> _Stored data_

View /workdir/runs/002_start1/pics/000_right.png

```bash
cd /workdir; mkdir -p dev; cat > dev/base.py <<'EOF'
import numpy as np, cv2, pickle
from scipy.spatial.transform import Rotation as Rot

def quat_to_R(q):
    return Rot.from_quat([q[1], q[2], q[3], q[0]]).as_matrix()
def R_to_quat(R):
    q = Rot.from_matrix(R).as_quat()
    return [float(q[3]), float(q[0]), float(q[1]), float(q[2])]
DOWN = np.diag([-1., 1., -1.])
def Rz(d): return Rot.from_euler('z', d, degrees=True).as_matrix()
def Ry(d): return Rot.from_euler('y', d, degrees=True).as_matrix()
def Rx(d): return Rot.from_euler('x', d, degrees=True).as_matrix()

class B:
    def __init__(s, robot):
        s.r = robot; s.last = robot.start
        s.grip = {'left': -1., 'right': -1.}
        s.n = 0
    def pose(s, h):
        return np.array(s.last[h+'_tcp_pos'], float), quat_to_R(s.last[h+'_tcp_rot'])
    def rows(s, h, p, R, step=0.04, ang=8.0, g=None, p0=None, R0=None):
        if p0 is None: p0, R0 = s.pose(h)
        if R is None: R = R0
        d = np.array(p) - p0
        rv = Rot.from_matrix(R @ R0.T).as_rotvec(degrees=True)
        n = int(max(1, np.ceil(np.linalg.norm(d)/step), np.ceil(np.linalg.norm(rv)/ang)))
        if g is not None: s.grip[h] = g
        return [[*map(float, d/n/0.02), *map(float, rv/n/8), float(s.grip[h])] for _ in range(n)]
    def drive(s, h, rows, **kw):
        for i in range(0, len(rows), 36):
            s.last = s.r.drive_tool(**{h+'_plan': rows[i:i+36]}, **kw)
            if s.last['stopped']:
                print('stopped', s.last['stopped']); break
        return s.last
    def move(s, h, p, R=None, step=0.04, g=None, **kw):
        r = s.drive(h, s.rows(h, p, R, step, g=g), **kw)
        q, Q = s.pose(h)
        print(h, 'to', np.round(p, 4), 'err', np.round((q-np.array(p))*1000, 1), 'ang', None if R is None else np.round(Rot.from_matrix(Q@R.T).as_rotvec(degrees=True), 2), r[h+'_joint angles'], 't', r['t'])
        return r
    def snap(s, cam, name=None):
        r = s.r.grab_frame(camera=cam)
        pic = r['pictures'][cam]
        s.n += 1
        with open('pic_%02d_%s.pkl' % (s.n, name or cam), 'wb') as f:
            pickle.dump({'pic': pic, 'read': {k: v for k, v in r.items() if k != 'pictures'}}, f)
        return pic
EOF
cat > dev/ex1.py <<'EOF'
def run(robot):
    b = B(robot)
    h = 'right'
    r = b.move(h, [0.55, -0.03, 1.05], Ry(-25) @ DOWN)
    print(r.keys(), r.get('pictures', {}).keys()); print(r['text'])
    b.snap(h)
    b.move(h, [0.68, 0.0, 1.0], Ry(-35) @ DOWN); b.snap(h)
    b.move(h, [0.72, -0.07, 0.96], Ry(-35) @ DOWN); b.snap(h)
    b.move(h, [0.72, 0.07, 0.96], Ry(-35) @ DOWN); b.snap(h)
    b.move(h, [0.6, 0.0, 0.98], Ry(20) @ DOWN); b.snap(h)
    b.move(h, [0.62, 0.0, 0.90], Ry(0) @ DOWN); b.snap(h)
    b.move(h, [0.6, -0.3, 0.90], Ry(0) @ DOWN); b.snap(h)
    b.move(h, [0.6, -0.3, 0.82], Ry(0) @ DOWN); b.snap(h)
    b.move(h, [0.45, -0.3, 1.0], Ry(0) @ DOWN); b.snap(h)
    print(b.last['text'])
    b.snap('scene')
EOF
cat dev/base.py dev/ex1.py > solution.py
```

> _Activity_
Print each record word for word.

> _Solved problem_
View /workdir/runs/002_start1/pics/000_right.png

```bash
cd /workdir; mkdir -p dev; cat > dev/base.py <<'EOF'
import numpy as np, cv2, pickle
from scipy.spatial.transform import Rotation as Rot

def quat_to_R(q):
    return Rot.from_quat([q[1], q[2], q[3], q[0]]).as_matrix()
def R_to_quat(R):
    q = Rot.from_matrix(R).as_quat()
    return [float(q[3]), float(q[0]), float(q[1]), float(q[2])]
DOWN = np.diag([-1., 1., -1.])
def Rz(d): return Rot.from_euler('z', d, degrees=True).as_matrix()
def Ry(d): return Rot.from_euler('y', d, degrees=True).as_matrix()
def Rx(d): return Rot.from_euler('x', d, degrees=True).as_matrix()

class B:
    def __init__(s, robot):
        s.r = robot; s.last = robot.start
        s.grip = {'left': -1., 'right': -1.}
        s.n = 0
    def pose(s, h):
        return np.array(s.last[h+'_tcp_pos'], float), quat_to_R(s.last[h+'_tcp_rot'])
    def rows(s, h, p, R, step=0.04, ang=8.0, g=None, p0=None, R0=None):
        if p0 is None: p0, R0 = s.pose(h)
        if R is None: R = R0
        d = np.array(p) - p0
        rv = Rot.from_matrix(R @ R0.T).as_rotvec(degrees=True)
        n = int(max(1, np.ceil(np.linalg.norm(d)/step), np.ceil(np.linalg.norm(rv)/ang)))
        if g is not None: s.grip[h] = g
        return [[*map(float, d/n/0.02), *map(float, rv/n/8), float(s.grip[h])] for _ in range(n)]
    def drive(s, h, rows, **kw):
        for i in range(0, len(rows), 36):
            s.last = s.r.drive_tool(**{h+'_plan': rows[i:i+36]}, **kw)
            if s.last['stopped']:
                print('stopped', s.last['stopped']); break
        return s.last
    def move(s, h, p, R=None, step=0.04, g=None, **kw):
        r = s.drive(h, s.rows(h, p, R, step, g=g), **kw)
        q, Q = s.pose(h)
        print(h, 'to', np.round(p, 4), 'err', np.round((q-np.array(p))*1000, 1), 'ang', None if R is None else np.round(Rot.from_matrix(Q@R.T).as_rotvec(degrees=True), 2), r[h+'_joint angles'], 't', r['t'])
        return r
    def snap(s, cam, name=None):
        r = s.r.grab_frame(camera=cam)
        pic = r['pictures'][cam]
        s.n += 1
        with open('pic_%02d_%s.pkl' % (s.n, name or cam), 'wb') as f:
            pickle.dump({'pic': pic, 'read': {k: v for k, v in r.items() if k != 'pictures'}}, f)
        return pic
EOF
cat > dev/ex1.py <<'EOF'
def run(robot):
    b = B(robot)
    h = 'right'
    r = b.move(h, [0.55, -0.03, 1.05], Ry(-25) @ DOWN)
    print(r.keys(), r.get('pictures', {}).keys()); print(r['text'])
    b.snap(h)
    b.move(h, [0.68, 0.0, 1.0], Ry(-35) @ DOWN); b.snap(h)
    b.move(h, [0.72, -0.07, 0.96], Ry(-35) @ DOWN); b.snap(h)
    b.move(h, [0.72, 0.07, 0.96], Ry(-35) @ DOWN); b.snap(h)
    b.move(h, [0.6, 0.0, 0.98], Ry(20) @ DOWN); b.snap(h)
    b.move(h, [0.62, 0.0, 0.90], Ry(0) @ DOWN); b.snap(h)
    b.move(h, [0.6, -0.3, 0.90], Ry(0) @ DOWN); b.snap(h)
    b.move(h, [0.6, -0.3, 0.82], Ry(0) @ DOWN); b.snap(h)
    b.move(h, [0.45, -0.3, 1.0], Ry(0) @ DOWN); b.snap(h)
    print(b.last['text'])
    b.snap('scene')
EOF
cat dev/base.py dev/ex1.py > solution.py
```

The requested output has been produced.